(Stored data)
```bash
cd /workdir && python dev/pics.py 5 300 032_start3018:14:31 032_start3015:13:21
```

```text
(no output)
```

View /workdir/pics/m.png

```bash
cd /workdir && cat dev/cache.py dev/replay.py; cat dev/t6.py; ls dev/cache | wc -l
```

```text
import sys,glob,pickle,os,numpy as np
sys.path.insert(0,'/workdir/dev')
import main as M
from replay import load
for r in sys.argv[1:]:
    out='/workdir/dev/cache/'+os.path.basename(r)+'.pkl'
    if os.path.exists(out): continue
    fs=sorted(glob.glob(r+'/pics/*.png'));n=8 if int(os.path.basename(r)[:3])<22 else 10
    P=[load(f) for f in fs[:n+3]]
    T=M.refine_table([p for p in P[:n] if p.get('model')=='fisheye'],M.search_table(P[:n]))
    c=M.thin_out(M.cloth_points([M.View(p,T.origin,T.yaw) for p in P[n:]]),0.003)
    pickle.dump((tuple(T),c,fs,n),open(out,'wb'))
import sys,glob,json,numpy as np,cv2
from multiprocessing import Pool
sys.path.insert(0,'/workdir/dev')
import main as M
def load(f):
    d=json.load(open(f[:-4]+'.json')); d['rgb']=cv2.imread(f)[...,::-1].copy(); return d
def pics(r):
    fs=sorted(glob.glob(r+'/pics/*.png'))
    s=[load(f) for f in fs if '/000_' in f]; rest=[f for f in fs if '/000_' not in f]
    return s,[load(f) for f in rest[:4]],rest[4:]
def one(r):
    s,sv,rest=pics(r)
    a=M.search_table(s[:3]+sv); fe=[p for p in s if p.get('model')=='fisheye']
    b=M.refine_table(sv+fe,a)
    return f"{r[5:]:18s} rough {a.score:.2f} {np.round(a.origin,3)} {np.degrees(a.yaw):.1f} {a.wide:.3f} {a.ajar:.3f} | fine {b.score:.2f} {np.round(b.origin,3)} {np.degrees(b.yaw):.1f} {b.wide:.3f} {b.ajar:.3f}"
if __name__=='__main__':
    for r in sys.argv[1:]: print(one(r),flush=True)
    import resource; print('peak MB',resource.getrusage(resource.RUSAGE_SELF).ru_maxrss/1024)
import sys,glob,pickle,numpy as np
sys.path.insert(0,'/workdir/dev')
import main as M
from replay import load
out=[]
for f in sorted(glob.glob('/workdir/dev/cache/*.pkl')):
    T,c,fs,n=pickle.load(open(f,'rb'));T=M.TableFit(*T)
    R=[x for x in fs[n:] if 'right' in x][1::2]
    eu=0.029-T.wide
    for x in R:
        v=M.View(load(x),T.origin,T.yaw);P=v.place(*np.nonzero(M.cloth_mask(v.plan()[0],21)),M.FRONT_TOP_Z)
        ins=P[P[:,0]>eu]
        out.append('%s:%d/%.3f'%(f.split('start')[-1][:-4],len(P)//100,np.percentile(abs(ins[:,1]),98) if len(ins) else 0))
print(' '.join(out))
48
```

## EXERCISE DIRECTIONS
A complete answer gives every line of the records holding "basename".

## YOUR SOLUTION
    out='/workdir/dev/cache/'+os.path.basename(r)+'.pkl'
    fs=sorted(glob.glob(r+'/pics/*.png'));n=8 if int(os.path.basename(r)[:3])<22 else 10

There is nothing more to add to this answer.